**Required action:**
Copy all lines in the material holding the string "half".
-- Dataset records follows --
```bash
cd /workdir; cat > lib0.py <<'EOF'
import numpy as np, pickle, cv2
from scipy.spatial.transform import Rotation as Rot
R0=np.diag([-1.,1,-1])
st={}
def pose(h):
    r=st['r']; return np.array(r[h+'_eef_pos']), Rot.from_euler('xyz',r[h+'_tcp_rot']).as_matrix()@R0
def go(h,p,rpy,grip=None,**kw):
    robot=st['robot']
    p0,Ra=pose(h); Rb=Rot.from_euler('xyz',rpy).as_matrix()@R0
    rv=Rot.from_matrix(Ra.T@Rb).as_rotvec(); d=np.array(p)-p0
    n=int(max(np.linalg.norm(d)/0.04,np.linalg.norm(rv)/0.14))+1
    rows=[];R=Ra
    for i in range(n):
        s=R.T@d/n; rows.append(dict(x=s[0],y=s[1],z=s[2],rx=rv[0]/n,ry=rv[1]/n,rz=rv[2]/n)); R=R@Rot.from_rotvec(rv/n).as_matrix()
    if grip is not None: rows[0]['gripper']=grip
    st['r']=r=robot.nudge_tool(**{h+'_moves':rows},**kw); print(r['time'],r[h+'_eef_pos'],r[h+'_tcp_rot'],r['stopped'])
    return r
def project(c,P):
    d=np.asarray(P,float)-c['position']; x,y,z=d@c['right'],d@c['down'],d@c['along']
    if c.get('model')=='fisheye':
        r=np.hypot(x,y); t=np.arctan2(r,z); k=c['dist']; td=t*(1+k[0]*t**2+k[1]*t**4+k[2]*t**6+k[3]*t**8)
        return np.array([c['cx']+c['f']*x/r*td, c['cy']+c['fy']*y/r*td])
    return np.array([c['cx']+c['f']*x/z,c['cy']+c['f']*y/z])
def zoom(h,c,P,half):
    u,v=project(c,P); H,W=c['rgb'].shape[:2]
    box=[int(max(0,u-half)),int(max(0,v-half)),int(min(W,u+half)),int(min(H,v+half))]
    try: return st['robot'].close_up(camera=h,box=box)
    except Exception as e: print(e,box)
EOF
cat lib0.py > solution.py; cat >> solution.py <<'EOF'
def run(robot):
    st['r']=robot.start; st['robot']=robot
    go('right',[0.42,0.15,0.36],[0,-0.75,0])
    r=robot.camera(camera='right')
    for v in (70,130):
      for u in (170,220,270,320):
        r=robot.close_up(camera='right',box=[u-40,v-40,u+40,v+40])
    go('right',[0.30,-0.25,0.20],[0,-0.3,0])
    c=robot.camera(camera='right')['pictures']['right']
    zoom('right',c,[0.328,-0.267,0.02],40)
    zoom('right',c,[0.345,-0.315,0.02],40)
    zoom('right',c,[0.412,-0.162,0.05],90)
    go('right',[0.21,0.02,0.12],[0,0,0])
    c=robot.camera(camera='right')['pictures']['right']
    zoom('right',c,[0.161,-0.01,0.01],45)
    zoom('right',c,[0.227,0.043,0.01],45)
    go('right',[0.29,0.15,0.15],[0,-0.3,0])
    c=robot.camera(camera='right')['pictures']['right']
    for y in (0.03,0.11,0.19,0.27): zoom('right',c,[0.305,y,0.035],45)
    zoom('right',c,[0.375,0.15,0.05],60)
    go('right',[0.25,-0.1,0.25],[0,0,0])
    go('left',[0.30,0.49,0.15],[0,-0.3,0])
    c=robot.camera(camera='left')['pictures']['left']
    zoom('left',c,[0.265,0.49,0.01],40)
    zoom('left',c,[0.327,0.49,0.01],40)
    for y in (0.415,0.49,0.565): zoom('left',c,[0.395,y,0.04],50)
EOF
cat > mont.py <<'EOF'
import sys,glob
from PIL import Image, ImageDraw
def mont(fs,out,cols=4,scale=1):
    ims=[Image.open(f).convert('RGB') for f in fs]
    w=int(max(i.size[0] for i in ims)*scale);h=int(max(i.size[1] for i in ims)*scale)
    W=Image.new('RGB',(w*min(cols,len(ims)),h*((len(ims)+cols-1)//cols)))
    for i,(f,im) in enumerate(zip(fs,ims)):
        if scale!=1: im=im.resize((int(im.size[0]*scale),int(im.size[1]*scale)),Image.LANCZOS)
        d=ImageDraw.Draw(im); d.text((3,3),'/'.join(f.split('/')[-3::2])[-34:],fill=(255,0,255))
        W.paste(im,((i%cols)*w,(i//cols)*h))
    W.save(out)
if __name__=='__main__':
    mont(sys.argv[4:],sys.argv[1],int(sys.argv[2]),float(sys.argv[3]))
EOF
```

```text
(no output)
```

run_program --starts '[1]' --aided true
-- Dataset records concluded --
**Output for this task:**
def zoom(h,c,P,half):
    box=[int(max(0,u-half)),int(max(0,v-half)),int(min(W,u+half)),int(min(H,v+half))]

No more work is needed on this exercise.